Portrait métier # 4 : bibliothécaire-formatrice

Maud Puaud

Portrait métier : le BBF s’entretient avec des acteurs des bibliothèques sur l’évolution de leur métier, témoignant de la diversité des profils et des fonctions.

Professional profile: a series of profiles in which librarians discuss changes in how they work, reflecting the wide variety of experiences in professional librarianship.

BBF • Au quotidien, comment définir la fonction de bibliothécaire-formateur ?

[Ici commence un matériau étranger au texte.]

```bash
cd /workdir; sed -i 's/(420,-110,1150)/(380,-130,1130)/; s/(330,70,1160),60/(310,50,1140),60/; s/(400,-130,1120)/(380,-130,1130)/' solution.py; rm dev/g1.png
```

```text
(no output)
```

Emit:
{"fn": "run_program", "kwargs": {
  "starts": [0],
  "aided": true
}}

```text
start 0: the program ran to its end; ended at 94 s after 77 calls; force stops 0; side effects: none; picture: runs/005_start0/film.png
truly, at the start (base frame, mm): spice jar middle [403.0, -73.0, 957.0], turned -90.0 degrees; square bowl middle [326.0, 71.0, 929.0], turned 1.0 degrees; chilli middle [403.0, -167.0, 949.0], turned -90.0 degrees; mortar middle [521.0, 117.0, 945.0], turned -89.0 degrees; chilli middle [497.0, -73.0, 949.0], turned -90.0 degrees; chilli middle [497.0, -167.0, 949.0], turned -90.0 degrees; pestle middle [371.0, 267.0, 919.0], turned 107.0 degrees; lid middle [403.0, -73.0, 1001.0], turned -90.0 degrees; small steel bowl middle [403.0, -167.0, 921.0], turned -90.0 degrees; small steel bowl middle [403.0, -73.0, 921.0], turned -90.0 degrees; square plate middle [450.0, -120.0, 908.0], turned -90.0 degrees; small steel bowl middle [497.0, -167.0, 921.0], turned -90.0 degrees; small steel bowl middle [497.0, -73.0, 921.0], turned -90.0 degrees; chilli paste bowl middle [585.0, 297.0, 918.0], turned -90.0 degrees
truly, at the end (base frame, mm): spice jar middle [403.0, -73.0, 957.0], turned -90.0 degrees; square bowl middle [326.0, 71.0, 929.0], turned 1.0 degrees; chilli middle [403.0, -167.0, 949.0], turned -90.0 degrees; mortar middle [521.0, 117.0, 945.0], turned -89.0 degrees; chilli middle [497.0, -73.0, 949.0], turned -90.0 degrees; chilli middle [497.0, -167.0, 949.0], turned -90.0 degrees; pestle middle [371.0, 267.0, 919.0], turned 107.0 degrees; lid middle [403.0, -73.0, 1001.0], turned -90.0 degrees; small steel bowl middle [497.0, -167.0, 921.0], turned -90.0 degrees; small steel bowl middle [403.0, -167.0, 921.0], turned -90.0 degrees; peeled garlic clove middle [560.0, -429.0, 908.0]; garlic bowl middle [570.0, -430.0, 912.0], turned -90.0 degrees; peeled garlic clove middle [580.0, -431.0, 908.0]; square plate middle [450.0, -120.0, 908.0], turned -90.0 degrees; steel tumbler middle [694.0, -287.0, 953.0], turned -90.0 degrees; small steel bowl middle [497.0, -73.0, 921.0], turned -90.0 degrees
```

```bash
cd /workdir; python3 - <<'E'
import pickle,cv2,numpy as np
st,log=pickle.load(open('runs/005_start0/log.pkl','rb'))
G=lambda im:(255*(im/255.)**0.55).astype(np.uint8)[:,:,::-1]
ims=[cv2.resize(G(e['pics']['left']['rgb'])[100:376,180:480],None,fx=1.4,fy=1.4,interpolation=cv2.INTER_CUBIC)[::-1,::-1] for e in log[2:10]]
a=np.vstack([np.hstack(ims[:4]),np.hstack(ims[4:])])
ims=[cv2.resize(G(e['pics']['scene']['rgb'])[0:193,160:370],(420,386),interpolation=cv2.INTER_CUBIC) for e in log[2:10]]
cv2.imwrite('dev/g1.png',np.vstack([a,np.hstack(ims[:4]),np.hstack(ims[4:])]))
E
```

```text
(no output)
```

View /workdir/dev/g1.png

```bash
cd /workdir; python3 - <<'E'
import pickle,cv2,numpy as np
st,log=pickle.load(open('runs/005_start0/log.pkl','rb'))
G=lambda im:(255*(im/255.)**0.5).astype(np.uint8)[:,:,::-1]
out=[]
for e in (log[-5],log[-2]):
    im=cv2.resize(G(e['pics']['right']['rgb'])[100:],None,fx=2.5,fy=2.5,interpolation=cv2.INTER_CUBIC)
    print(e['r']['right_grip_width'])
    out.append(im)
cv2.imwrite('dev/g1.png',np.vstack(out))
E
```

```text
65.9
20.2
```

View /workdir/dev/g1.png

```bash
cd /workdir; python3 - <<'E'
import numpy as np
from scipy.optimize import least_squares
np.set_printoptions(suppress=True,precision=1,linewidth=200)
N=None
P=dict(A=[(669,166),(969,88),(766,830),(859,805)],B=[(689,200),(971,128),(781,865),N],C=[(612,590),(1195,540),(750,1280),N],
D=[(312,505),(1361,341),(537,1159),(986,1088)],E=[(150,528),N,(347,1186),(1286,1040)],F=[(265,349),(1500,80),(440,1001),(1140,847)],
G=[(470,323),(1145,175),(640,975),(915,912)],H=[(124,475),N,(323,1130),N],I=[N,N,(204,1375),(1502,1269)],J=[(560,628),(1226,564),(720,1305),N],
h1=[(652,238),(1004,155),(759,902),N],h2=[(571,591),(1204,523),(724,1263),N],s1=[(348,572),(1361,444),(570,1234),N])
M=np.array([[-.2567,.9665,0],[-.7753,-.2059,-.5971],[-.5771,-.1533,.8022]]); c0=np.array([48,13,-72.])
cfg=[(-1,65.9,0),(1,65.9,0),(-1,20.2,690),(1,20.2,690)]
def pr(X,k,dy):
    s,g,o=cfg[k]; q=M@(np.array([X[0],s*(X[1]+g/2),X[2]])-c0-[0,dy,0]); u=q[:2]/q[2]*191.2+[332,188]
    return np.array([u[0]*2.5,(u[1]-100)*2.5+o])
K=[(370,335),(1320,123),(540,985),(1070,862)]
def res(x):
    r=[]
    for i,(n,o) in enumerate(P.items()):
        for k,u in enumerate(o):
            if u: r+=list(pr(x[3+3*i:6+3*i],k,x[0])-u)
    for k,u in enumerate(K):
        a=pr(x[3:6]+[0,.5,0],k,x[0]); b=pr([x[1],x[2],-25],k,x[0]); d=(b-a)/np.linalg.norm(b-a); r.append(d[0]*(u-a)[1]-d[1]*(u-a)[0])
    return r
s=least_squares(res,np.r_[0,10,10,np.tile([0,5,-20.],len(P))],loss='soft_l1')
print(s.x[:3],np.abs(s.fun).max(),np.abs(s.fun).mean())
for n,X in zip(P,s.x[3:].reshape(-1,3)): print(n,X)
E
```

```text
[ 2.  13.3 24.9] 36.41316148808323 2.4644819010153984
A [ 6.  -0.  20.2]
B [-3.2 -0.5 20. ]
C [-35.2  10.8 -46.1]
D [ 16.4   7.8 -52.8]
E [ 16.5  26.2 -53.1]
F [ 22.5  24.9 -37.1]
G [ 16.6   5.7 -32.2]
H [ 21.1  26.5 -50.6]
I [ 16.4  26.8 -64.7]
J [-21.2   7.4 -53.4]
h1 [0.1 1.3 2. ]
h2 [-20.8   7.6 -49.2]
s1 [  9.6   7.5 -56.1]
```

Maud Puaud • Je pense que cette fonction va bien au-delà de « celui qui maîtrise les outils et montre comment les utiliser ». Au quotidien, être bibliothécaire-formateur, c’est d’abord être polyvalent : il faut être à la fois pédagogue, mais aussi gestionnaire de plannings, manager (notamment si l’équipe comprend des moniteurs étudiants). La formation, ça ne se limite pas au moment où l’on se trouve devant les étudiants : la préparation (évaluation préalable des besoins et usages, collaboration avec les enseignants, recherches en amont) et la logistique (plannings, collaboration avec les scolarités) prennent bien plus de temps que les heures effectuées face au public.
Pour ma part, je ne conçois pas la formation comme une formation aux outils. Les étudiants n’ont pas besoin de formation qui leur montrerait « où cliquer », mais plutôt d’acquérir des compétences informationnelles beaucoup plus larges : rechercher l’information, l’évaluer de manière critique, être capable de la gérer efficacement. Les outils, dont nous avons parfois tendance à nous gargariser en tant que bibliothécaires, changent régulièrement, et ce n’est pas parce qu’on cherche quelques secondes de plus le bouton « Valider » qui est passé de gauche à droite que l’on mènera une mauvaise recherche. Par contre, si l’on ne dispose pas des critères qui permettent d’évaluer la pertinence et la fiabilité d’une information, on va au-devant de difficultés certaines…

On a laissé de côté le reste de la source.